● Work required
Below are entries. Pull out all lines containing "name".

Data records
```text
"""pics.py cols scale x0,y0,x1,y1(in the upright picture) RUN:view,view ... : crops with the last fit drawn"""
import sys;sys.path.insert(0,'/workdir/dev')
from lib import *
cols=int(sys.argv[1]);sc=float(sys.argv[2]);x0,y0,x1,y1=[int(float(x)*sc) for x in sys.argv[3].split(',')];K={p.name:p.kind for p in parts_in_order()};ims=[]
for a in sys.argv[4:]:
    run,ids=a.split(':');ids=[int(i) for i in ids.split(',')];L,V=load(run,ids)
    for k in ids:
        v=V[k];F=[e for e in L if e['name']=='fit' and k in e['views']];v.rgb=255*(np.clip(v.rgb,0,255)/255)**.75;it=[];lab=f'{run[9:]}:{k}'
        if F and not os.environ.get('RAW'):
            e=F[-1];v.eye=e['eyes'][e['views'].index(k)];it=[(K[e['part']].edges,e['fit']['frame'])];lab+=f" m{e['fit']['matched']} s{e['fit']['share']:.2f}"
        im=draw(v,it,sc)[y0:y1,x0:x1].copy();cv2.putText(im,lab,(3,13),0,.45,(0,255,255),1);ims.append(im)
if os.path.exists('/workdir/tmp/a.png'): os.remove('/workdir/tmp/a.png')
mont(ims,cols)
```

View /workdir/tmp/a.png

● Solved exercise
cols=int(sys.argv[1]);sc=float(sys.argv[2]);x0,y0,x1,y1=[int(float(x)*sc) for x in sys.argv[3].split(',')];K={p.name:p.kind for p in parts_in_order()};ims=[]
        v=V[k];F=[e for e in L if e['name']=='fit' and k in e['views']];v.rgb=255*(np.clip(v.rgb,0,255)/255)**.75;it=[];lab=f'{run[9:]}:{k}'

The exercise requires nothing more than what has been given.